PROLIGA 2016 : Jakarta Elektrik Bertekad Kembali Kawinkan Gelar

Para atket bola voli Jakarta Elektrik PLN berfoto bersama seusai pertandingan grand final Pertamina Proliga 2015 di GOR Amongrogo, Umbulharjo, Kota Jogja, Daerah Istimewa Yogyakarta, Minggu (19/4/2015). Jakarta Elektrik PLN berhasil menjadi juara pertama Pertamina Proliga 2015 Putri setelah mengalahkan Jakarta PGN Popsivo dengan skor 3-1 (23-25, 25-16, 27-25 dan 25-16). (JIBI/Solopos/Antara - Andreas Fitri Atmoko)
04 Februari 2016 05:35 WIB Redaksi Solopos Olahraga Share :

Proliga 2016 menjadi pembuktian Jakarta Elektrik PLN. Klub bola voli yang berasal dari Jakarta tersebut bertekad kembali mengawinkan gelar.

 

 

Harianjogja.com, JAKARTA — Tim Jakarta Electric PLN bertekad kembali mengawinkan gelar kompetisi bola voli tertinggi di Tanah Air yaitu Proliga 2016 setelah persiapan yang dilakukan oleh klub asal Jakarta itu sejak awal Desember 2015 dinilai sudah maksimal.

Ketua Umum Jakarta Electric PLN Danni Irawan di Jakarta, Rabu (3/2/2016) mengatakan, tim putra dan putri yang ada saat ini telah menemukan ritme permainan meski ada beberapa pemain baru yang masuk. Melihat perkembangan saat ini kedua tim sudah siap untuk bersaing.

"Target jelas juara. Seperti tahun lalu. Kedua tim mampu mengawinkan gelar," katanya di sela launching tim untuk Proliga 2016 di FX Senayan, Jakarta.

Jakarta Electric PLN merupakan tim yang cukup siap untuk mengarungi Proliga 2016 yang akan digulirkan pada pertengahan bulan ini. Terbukti, baik tim putra dan putri sudah menemukan formasi terbaik dan kedua tim juga mengandalkan pemain asing.

Tim putra Jakarta Electric saat ini tetap dikendalikan pelatih veteran Putut Marhaento. Adapun pemusatan latihan diboyong ke Yogyakarta. Hal ini dilakukan untuk memaksimalkan program termasuk mempermudah untuk mencari tim yang menjadi lawan latih tanding.

"Kami terus latihan bersama untuk memperkuat team work karena itu salah satu kunci menjadi tim kuat. Jangan sampai mengandalkan individu.
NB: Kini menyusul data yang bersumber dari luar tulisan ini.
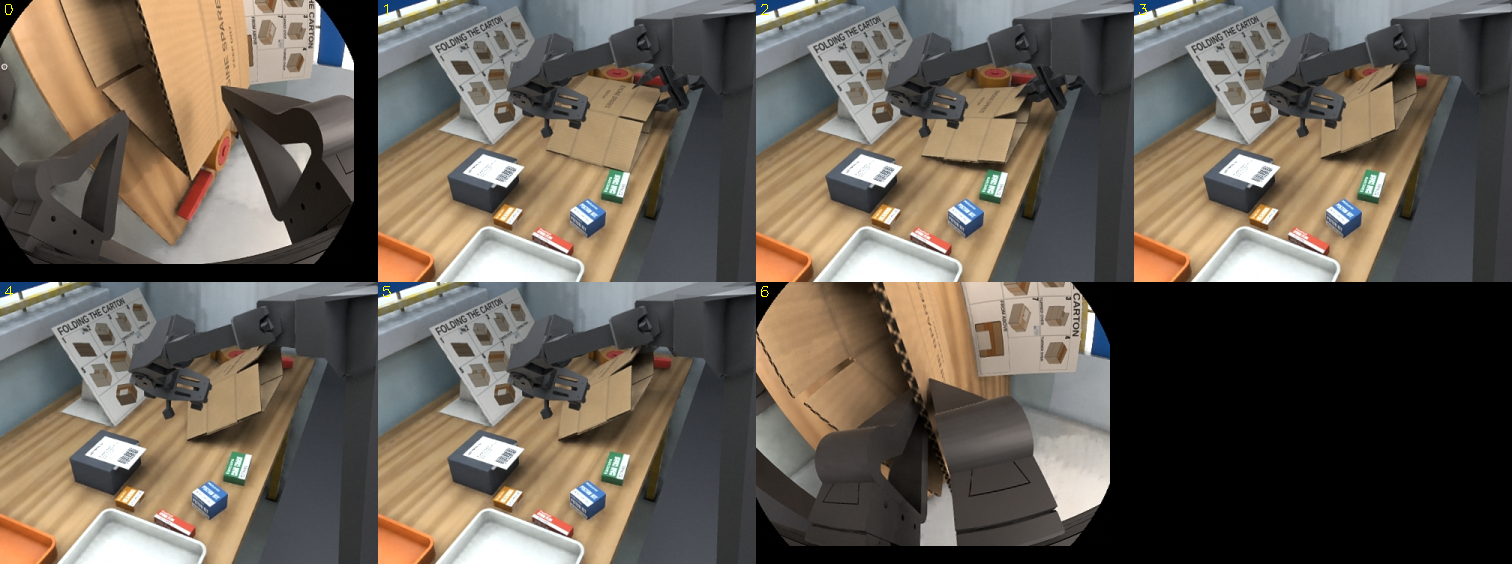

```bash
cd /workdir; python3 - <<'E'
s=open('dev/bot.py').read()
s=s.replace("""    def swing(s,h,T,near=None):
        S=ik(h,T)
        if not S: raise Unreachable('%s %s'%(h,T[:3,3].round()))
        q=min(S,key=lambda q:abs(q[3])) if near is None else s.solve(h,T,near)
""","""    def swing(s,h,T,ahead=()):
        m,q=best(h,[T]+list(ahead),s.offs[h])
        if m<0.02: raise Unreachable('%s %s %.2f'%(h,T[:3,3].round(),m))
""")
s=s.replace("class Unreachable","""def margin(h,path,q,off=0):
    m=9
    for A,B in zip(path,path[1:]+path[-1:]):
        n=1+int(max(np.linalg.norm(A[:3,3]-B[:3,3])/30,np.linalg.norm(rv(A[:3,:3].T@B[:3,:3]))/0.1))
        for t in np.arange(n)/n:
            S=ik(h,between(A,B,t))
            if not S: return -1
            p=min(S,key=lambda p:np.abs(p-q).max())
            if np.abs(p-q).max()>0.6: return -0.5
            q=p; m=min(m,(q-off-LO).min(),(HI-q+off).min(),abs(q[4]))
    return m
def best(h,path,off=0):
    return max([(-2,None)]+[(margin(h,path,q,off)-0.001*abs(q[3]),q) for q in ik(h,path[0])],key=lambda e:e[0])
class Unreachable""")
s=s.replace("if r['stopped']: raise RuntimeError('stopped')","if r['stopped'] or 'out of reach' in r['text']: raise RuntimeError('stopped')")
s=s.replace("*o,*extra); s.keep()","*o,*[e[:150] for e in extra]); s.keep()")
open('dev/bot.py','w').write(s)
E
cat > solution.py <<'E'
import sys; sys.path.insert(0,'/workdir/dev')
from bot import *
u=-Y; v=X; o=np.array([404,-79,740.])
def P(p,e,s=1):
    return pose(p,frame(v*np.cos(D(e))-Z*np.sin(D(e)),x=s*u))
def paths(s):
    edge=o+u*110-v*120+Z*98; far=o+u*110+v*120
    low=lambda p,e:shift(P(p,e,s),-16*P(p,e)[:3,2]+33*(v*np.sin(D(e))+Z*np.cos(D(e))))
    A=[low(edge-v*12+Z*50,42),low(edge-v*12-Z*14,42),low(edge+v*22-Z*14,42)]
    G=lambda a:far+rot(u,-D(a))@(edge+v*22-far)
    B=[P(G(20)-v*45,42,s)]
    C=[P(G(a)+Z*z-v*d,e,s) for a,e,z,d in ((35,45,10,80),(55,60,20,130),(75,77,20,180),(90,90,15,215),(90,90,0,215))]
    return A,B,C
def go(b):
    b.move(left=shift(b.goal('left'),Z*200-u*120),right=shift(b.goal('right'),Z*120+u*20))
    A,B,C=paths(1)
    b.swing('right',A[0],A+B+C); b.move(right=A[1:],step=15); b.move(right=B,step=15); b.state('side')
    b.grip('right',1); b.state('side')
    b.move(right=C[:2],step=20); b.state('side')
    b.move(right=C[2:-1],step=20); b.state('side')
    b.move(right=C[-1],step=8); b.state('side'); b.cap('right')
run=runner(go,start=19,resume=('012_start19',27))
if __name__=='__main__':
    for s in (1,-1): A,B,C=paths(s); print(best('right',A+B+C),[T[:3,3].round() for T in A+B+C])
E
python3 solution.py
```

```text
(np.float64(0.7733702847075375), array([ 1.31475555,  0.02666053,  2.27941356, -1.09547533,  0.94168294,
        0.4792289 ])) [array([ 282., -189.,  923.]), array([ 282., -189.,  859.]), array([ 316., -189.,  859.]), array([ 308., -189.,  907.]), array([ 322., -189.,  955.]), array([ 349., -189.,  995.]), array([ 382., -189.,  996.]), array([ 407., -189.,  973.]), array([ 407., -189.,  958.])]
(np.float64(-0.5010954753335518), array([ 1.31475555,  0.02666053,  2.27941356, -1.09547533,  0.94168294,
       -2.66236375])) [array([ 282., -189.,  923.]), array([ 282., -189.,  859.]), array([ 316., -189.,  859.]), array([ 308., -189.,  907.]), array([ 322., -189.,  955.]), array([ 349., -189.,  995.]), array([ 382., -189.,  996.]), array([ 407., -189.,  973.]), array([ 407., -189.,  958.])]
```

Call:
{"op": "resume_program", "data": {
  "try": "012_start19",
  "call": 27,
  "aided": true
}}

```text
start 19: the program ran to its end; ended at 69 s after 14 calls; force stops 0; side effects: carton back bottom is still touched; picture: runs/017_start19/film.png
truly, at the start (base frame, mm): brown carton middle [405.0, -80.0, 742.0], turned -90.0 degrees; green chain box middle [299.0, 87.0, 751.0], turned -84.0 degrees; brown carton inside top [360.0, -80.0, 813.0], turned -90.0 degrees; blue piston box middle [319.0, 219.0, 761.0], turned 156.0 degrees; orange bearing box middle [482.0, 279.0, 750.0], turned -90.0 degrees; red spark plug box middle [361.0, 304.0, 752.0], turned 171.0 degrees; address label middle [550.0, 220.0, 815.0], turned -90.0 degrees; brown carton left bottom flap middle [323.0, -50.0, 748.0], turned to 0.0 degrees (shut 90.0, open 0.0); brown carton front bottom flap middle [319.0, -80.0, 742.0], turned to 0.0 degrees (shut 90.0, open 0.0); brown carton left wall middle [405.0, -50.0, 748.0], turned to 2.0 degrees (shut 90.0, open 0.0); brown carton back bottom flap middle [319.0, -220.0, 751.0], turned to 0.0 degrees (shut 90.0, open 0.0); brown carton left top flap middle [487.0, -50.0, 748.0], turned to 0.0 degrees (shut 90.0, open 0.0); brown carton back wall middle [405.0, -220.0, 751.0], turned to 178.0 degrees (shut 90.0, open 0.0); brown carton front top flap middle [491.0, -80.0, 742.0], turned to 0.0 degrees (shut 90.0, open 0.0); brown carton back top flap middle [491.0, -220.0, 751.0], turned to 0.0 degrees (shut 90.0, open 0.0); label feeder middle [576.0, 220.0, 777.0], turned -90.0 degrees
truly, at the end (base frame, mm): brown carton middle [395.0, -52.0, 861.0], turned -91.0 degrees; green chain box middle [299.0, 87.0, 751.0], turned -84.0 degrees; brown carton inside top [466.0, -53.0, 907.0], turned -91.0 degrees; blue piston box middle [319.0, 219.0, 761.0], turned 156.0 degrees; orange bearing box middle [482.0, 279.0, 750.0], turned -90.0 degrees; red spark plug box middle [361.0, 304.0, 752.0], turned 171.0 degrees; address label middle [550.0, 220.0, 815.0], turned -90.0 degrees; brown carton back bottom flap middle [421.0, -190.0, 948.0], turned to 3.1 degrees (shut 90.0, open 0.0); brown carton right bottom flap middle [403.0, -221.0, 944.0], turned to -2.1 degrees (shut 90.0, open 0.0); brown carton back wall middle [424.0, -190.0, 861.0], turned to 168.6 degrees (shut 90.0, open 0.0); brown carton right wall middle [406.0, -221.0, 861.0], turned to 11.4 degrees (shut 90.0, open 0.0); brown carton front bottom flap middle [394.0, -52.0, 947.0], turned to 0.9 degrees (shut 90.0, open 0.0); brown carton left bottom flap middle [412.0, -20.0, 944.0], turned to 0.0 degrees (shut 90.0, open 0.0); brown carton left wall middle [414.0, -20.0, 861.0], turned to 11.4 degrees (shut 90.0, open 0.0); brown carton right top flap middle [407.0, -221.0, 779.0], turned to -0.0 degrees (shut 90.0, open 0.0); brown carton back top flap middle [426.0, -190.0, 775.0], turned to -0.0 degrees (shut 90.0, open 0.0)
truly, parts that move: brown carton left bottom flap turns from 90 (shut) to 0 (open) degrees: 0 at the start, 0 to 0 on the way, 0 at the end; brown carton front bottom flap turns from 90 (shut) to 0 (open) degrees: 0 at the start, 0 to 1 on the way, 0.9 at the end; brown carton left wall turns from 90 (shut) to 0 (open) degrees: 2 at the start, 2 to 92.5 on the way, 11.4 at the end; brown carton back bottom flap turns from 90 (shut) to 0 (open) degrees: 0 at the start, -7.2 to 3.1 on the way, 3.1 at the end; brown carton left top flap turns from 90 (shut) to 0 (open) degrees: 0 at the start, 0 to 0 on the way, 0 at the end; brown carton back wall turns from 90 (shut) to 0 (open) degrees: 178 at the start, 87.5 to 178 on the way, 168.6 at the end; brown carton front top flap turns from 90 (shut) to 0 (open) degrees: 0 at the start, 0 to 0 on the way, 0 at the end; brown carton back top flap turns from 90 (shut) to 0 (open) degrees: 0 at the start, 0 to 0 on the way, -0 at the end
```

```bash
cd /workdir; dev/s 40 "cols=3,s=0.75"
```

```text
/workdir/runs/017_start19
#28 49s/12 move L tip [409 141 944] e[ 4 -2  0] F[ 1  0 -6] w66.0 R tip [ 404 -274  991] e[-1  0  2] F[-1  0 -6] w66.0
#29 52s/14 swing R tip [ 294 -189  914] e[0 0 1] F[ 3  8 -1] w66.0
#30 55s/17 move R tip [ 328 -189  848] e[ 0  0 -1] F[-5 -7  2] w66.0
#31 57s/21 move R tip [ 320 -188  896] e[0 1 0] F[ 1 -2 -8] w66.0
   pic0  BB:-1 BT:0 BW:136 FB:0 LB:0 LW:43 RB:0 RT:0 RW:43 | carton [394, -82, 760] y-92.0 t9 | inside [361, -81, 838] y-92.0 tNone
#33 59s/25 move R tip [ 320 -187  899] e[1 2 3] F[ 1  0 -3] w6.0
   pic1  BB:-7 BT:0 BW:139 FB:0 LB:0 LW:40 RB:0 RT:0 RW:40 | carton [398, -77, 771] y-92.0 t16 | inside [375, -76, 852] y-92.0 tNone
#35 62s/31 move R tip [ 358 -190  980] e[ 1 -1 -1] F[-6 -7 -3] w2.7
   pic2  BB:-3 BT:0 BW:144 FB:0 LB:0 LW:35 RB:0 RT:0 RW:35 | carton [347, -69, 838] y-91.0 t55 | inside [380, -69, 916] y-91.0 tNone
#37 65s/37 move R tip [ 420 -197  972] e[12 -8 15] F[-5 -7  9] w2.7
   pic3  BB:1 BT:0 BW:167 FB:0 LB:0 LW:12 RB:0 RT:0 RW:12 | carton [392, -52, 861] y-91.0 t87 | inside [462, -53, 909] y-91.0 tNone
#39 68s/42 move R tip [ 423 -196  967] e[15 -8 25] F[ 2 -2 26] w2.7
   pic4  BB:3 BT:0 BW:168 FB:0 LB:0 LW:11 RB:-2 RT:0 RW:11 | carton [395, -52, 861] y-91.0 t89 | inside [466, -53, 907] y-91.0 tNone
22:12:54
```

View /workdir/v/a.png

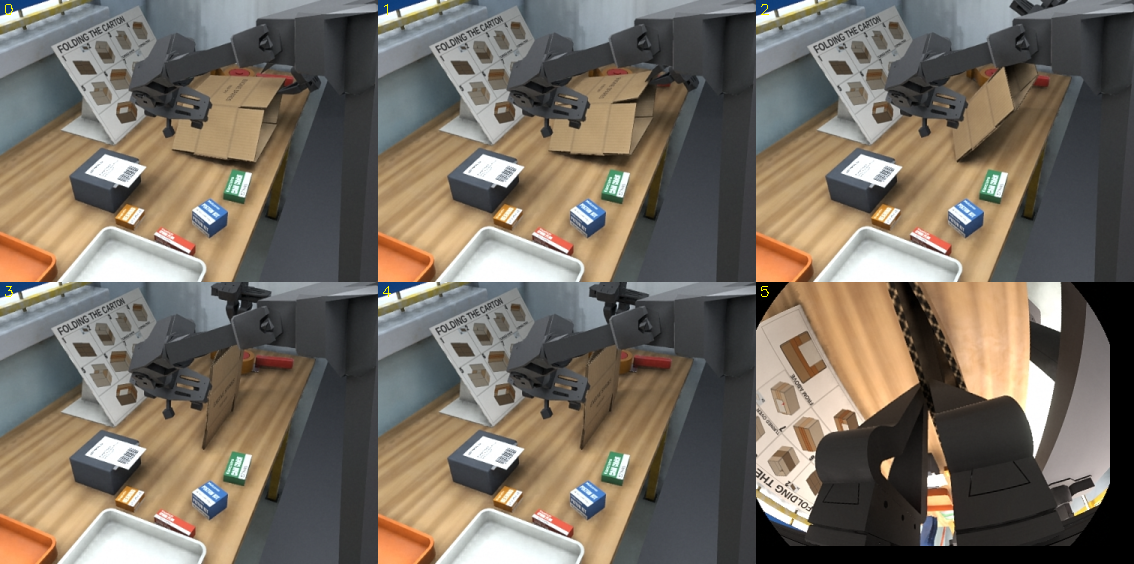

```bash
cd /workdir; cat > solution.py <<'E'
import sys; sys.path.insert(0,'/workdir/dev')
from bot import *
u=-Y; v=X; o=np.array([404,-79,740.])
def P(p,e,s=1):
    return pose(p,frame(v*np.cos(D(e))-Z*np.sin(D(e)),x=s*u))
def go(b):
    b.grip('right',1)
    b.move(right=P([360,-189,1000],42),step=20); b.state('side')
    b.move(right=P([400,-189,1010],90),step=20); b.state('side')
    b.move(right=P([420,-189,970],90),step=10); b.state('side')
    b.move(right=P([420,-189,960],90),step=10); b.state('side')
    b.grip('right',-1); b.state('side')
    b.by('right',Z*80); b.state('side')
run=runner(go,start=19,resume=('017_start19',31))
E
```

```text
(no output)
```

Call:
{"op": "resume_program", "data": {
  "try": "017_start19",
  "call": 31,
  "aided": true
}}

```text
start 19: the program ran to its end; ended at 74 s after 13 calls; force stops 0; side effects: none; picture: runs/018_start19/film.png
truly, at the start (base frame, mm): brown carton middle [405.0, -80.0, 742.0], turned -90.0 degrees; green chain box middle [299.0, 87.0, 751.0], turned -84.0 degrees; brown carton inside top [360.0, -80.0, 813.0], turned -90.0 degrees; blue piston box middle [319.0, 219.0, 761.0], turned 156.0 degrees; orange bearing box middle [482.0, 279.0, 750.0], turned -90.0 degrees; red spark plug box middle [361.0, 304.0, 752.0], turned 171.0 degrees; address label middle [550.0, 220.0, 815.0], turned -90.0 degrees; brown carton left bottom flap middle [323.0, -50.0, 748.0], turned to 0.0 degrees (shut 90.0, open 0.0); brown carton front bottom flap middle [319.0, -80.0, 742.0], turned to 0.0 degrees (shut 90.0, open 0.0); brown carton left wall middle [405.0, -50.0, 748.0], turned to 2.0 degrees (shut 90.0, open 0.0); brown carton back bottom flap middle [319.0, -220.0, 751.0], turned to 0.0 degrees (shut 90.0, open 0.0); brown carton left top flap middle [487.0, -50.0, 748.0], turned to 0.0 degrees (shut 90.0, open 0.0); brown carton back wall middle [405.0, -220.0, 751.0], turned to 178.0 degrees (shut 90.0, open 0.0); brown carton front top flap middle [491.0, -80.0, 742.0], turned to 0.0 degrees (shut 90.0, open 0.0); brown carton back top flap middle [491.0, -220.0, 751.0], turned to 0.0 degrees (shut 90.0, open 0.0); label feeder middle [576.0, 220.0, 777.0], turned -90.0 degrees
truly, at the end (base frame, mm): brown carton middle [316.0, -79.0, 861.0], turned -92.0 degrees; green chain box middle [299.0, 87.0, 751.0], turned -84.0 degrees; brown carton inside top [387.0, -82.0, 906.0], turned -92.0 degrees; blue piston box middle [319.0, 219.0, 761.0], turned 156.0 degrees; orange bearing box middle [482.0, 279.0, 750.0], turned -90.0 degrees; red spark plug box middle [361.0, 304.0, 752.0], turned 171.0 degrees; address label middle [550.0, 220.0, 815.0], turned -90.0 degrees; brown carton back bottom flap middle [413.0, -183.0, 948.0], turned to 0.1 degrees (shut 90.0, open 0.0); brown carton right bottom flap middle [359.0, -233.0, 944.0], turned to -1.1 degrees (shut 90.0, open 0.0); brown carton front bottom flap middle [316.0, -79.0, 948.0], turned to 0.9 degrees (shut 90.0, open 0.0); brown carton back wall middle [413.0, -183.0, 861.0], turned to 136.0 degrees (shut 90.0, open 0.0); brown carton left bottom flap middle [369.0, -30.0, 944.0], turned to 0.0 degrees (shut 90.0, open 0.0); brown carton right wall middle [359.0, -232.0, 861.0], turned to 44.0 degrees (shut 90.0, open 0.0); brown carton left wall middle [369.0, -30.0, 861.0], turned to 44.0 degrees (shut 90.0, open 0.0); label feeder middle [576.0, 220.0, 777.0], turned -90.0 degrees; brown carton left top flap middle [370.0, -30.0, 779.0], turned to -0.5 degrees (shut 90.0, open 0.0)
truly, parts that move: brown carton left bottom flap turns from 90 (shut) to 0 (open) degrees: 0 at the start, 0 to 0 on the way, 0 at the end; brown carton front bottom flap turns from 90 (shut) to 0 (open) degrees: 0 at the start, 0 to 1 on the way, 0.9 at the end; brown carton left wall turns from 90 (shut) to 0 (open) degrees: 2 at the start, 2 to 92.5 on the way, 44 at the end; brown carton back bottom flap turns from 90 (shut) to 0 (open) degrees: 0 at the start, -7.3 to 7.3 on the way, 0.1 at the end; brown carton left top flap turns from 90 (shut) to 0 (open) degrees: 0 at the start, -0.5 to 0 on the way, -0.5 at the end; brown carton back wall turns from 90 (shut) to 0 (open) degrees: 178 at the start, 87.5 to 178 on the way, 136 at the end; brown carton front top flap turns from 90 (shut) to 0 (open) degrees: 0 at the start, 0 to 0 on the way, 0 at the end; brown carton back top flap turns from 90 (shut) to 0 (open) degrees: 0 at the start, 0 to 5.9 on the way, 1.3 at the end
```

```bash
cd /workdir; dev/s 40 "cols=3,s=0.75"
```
Makanya selama di Yogyakarta terus digembleng apalagi ada tim Yuso Electric yang bisa menjadi mitra," kata manajer tim putra Electric PLN, Heri Priambodo.

Menurut dia, selain mengandalkan pemain lama sepert Sigit Hermanto serta pemain asingnya Osmani Camejo, Electric PLN juga terus menambah kekuatan dari pemain baru. Bahkan saat ini Electric PLN mendatangkan satu pemain asing asal Brasil yaitu Clinty.

"Camejo sudah klob dengan tim karena tahun lalu sudah bergabung. Untuk Clinty memang sedikit ada masalah terutama makanan. Tapi saat ini mulai bisa menyesuaikan diri," katanya.

Tim putri juga tidak mau ketinggalan. Tim besutan Tien Mei juga terus menjalani pemusatan di Jakarta. Untuk tahun ini, Electric PLN tetap mengandalkan pemain yang musim lalu membawa tim ini juara seperti Aprilia Manganang, Berlian Marsheila hingga Yolla Yuliana.

Meski kedua tim sudah siap, tantangan pada Proliga 2016 dinilai akan lebih ketat karena posisi kedua tim sebagai juara bertahan. Seluruh peserta dipastikan akan membidik tropi juara yang saat ini dipegang oleh Electric PLN. Tim kuat yang mulai mengincar diantaranya Jakarta Pertamina, Bank Sumsel Babel, Samator hingga Jakarta BNI.

"Memang akan lebih ketat, tapi kami semua sudah siap. Persiapan untuk menghadapi Proliga 2016 saya kira sudah cukup dan tinggal menjalani pertandingan," kata kapten tim putri Jakarta Electric PLN, Aprillia Manganang.